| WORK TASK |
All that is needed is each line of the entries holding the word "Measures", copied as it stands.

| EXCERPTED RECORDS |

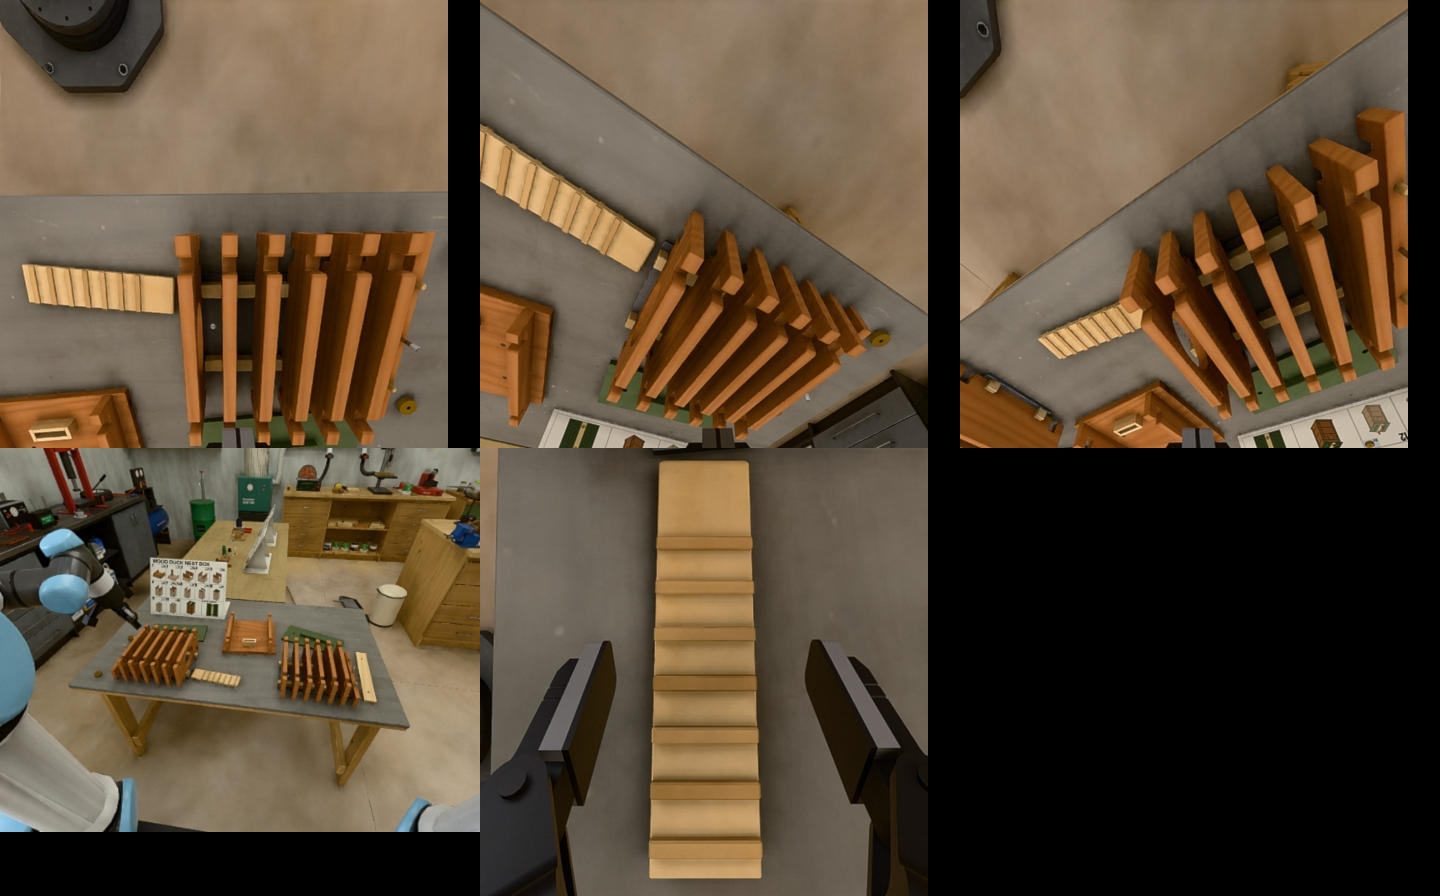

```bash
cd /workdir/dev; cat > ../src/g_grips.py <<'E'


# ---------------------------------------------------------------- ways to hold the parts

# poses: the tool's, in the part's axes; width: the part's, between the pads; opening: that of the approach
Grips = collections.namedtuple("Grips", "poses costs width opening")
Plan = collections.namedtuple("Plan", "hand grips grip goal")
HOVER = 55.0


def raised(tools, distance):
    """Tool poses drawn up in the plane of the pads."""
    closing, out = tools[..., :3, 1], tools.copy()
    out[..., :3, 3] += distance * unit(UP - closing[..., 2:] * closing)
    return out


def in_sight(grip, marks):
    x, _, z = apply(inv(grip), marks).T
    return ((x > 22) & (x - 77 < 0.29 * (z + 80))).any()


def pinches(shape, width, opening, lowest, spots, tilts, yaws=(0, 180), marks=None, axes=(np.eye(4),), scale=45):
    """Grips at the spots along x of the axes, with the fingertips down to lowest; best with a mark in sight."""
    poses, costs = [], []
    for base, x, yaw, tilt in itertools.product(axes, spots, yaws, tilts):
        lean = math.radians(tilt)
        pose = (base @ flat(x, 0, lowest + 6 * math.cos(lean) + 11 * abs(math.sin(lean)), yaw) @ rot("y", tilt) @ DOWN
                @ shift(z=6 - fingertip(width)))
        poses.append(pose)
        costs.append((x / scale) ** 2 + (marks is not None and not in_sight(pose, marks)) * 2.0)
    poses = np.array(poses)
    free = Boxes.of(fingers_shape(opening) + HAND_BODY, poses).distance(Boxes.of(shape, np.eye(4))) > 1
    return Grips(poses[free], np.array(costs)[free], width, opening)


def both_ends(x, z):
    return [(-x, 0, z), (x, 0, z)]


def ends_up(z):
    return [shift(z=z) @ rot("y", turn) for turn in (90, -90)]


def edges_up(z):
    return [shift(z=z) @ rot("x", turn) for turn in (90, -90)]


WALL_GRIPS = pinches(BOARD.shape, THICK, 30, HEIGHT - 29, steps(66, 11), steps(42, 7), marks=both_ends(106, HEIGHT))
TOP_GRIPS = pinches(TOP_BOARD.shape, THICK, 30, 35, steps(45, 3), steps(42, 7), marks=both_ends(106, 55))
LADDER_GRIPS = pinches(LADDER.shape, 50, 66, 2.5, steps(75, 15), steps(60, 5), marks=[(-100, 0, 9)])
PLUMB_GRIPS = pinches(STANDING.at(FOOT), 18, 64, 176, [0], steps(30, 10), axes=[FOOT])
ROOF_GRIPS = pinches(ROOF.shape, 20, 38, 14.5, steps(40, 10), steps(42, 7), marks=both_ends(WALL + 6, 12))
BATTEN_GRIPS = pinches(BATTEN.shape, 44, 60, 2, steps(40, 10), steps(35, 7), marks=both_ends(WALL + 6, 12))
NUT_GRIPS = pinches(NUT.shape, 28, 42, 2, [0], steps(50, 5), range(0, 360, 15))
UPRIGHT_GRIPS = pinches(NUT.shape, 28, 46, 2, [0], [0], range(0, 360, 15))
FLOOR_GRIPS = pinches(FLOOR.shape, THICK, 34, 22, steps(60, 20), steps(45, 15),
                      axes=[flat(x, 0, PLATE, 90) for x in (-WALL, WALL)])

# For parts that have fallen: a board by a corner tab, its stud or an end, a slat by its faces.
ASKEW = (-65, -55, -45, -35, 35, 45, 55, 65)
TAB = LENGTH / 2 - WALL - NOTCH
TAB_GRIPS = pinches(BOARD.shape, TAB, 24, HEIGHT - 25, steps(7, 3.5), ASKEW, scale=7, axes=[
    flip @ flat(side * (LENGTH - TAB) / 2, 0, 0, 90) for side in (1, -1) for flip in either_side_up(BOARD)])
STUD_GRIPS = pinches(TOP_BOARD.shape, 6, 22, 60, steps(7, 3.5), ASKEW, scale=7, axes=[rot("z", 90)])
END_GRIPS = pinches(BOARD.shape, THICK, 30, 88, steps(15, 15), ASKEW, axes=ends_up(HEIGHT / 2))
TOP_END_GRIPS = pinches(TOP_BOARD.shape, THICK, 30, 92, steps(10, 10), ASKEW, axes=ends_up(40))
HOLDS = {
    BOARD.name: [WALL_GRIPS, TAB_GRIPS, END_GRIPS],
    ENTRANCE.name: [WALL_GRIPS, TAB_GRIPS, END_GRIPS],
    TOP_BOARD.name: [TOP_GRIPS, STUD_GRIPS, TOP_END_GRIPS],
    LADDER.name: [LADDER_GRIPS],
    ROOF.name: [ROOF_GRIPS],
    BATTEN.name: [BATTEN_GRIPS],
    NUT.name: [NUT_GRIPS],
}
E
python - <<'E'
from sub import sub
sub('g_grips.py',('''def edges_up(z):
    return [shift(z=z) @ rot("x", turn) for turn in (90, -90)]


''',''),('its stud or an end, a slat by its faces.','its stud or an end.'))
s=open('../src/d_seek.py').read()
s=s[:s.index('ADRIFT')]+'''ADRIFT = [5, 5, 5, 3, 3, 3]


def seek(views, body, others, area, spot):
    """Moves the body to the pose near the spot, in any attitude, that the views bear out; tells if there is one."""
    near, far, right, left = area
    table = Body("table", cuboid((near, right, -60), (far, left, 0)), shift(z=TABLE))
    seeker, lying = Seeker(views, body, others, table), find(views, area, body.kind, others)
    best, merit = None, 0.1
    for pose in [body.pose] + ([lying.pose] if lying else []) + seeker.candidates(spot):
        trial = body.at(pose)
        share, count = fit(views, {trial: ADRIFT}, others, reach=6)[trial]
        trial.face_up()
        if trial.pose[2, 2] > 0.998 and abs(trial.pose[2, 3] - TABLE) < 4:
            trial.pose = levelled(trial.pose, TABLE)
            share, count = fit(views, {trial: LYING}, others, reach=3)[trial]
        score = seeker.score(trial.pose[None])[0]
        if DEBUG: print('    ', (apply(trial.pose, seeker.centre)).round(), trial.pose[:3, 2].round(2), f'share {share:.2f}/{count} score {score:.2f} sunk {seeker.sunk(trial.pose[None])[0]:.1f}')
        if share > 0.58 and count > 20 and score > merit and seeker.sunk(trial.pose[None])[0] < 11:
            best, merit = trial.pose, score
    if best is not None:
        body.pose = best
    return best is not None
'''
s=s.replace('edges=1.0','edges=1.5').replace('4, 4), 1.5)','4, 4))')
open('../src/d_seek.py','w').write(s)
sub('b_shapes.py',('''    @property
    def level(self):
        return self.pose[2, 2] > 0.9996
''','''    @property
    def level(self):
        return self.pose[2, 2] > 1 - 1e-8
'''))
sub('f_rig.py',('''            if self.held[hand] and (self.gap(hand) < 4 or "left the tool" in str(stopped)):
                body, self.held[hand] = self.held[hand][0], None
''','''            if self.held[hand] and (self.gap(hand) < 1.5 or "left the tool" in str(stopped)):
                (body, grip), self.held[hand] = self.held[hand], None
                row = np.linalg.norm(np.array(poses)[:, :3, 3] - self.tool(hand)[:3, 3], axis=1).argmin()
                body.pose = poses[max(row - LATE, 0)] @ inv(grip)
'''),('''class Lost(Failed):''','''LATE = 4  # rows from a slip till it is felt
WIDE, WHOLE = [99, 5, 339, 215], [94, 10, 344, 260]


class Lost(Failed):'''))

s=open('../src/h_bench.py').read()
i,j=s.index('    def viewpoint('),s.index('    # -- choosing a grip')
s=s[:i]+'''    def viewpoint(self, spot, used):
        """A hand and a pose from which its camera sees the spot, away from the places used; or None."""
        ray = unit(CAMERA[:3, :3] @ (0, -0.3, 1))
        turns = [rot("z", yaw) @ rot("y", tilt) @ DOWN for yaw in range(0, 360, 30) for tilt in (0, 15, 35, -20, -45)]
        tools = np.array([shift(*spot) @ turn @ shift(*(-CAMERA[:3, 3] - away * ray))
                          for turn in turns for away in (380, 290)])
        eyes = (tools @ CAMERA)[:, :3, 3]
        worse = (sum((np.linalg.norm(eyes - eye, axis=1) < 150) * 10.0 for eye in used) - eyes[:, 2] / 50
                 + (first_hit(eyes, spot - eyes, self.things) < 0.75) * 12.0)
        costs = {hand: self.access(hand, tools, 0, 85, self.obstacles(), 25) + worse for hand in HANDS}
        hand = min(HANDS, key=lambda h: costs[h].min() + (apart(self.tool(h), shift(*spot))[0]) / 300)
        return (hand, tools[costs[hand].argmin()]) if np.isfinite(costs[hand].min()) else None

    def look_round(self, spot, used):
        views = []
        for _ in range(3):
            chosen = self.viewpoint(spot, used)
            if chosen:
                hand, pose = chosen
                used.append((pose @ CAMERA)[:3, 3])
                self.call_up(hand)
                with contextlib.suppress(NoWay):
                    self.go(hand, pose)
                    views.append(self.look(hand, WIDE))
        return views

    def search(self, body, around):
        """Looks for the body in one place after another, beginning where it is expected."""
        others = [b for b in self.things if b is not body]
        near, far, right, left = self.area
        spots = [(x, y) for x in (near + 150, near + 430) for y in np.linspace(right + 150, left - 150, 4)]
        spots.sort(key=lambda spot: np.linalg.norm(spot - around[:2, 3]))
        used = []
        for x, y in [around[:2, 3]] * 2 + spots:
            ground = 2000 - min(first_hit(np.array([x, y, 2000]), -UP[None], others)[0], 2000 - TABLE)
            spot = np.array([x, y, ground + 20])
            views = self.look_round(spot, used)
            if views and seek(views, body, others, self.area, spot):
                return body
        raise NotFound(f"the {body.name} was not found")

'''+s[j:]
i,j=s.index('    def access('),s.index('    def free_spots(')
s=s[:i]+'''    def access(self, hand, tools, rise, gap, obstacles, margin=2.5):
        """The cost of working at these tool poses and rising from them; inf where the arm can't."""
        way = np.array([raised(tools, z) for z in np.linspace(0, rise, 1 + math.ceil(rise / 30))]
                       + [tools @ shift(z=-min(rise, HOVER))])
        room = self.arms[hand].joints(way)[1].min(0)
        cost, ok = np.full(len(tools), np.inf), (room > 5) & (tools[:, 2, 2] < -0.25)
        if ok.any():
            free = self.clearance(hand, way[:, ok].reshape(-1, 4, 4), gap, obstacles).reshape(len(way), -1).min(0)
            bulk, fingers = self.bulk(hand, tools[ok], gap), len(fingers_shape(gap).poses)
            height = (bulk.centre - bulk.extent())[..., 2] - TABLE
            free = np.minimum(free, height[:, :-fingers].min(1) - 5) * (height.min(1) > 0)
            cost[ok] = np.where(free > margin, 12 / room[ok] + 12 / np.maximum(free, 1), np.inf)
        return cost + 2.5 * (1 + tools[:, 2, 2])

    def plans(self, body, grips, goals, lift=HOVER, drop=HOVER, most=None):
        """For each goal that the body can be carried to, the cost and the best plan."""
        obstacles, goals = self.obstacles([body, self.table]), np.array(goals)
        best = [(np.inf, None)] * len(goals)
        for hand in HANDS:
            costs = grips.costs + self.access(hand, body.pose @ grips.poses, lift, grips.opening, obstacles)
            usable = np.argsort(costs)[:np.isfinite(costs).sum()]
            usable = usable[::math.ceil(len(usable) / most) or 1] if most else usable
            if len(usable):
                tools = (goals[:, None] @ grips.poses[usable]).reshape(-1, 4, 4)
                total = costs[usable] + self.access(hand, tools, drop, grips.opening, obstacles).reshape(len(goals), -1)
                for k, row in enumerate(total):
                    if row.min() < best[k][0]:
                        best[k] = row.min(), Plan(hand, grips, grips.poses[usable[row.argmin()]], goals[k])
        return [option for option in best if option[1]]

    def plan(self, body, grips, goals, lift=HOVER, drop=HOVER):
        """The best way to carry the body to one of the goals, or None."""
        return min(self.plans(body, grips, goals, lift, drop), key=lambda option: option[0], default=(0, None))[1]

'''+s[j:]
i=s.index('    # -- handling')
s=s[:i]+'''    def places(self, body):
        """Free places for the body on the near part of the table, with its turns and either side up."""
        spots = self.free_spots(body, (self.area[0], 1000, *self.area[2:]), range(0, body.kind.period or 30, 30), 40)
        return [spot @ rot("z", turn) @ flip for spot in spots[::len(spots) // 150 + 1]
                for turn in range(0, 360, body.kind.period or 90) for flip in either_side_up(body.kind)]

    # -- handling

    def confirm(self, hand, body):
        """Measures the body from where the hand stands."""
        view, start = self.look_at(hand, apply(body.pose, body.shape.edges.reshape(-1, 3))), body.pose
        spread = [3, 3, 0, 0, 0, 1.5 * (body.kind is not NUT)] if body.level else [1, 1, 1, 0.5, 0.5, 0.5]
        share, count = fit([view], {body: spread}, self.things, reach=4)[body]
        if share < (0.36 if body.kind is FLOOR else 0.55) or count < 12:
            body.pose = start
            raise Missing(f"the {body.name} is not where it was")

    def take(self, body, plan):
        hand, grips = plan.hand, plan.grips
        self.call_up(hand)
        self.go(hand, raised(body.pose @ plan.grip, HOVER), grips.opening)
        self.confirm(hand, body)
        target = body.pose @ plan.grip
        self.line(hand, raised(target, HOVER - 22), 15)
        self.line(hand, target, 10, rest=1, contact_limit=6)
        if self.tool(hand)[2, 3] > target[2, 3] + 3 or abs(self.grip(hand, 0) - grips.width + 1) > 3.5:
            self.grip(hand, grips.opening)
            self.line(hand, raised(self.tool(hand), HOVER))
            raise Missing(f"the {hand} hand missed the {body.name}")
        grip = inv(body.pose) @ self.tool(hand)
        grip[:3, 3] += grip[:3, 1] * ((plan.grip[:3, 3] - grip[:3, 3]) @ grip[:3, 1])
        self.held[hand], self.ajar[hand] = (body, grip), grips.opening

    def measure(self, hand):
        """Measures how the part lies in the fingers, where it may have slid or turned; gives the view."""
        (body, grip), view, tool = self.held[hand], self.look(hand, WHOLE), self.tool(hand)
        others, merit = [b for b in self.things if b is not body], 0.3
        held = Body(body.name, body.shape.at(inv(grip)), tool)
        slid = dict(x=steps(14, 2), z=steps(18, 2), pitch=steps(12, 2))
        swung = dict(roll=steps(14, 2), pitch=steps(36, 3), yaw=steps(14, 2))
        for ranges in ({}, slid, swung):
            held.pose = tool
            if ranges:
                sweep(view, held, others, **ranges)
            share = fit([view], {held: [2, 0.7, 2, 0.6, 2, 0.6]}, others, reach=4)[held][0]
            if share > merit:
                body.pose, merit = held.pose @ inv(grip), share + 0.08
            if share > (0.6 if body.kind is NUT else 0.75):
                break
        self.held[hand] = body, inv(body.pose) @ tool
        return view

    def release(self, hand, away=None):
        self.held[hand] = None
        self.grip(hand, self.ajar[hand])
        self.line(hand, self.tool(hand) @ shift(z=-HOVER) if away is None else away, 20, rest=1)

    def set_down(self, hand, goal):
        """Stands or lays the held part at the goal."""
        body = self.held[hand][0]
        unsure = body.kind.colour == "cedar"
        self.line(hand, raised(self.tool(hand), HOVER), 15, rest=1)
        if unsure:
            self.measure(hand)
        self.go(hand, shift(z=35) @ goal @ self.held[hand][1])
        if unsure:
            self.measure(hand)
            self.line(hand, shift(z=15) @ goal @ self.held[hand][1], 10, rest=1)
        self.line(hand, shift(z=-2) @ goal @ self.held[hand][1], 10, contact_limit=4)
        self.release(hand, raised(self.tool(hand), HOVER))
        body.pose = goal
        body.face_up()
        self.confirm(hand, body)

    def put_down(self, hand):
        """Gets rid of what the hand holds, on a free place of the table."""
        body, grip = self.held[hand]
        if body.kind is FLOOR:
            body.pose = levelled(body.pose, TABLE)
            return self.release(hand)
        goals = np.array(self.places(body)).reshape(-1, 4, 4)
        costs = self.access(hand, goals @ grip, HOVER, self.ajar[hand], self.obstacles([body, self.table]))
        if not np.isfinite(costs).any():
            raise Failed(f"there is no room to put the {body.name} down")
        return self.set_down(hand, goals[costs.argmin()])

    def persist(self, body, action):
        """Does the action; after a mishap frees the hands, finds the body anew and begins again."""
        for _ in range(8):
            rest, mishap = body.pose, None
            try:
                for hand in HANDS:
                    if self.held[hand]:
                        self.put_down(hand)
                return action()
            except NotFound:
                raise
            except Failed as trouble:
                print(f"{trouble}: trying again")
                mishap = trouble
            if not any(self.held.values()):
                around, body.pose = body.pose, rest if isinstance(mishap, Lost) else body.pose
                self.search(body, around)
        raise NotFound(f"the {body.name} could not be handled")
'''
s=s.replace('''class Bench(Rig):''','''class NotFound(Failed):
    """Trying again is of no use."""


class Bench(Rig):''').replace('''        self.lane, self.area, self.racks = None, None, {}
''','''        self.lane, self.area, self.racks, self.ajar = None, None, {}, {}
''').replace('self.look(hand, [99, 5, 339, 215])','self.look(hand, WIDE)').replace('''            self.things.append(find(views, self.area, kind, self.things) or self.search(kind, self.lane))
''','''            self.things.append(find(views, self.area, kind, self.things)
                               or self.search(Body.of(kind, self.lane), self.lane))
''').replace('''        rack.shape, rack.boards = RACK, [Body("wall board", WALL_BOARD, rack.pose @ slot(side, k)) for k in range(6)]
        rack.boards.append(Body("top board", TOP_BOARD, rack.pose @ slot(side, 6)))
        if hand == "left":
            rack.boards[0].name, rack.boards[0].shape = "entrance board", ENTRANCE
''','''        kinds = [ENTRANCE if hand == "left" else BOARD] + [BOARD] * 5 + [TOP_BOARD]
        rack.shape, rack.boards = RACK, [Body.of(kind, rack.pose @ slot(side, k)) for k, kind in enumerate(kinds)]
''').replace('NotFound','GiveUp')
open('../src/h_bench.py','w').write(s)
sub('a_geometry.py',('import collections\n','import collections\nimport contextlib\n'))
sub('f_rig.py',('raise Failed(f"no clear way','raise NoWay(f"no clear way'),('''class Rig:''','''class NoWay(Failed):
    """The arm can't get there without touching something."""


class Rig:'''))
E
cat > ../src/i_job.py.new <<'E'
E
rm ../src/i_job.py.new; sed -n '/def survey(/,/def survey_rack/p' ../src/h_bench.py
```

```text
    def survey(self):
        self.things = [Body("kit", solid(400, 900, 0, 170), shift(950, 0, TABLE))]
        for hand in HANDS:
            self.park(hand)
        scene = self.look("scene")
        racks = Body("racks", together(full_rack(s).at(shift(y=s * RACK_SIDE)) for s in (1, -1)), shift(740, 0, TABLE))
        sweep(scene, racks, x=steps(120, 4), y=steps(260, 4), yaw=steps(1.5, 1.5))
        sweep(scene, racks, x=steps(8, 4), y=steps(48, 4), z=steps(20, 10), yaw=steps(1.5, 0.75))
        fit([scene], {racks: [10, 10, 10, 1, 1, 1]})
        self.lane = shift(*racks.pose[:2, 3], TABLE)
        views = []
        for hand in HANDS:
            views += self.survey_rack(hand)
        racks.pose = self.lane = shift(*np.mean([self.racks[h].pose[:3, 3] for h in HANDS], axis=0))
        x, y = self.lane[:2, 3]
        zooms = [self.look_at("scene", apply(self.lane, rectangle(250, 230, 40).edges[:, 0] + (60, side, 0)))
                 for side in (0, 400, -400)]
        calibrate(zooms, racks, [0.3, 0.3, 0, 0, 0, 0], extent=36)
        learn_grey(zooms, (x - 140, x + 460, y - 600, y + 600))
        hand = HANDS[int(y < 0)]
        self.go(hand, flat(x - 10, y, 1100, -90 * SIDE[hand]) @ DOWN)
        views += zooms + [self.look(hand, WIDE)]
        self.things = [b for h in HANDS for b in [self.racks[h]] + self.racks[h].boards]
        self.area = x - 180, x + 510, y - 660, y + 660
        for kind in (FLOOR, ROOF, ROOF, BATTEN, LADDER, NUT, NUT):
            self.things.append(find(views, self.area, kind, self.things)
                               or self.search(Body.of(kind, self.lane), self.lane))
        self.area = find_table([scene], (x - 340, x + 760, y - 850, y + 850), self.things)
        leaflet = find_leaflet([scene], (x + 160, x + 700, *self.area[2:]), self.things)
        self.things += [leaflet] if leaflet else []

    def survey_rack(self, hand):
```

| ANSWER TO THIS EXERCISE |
        """Measures the body from where the hand stands."""
        """Measures how the part lies in the fingers, where it may have slid or turned; gives the view."""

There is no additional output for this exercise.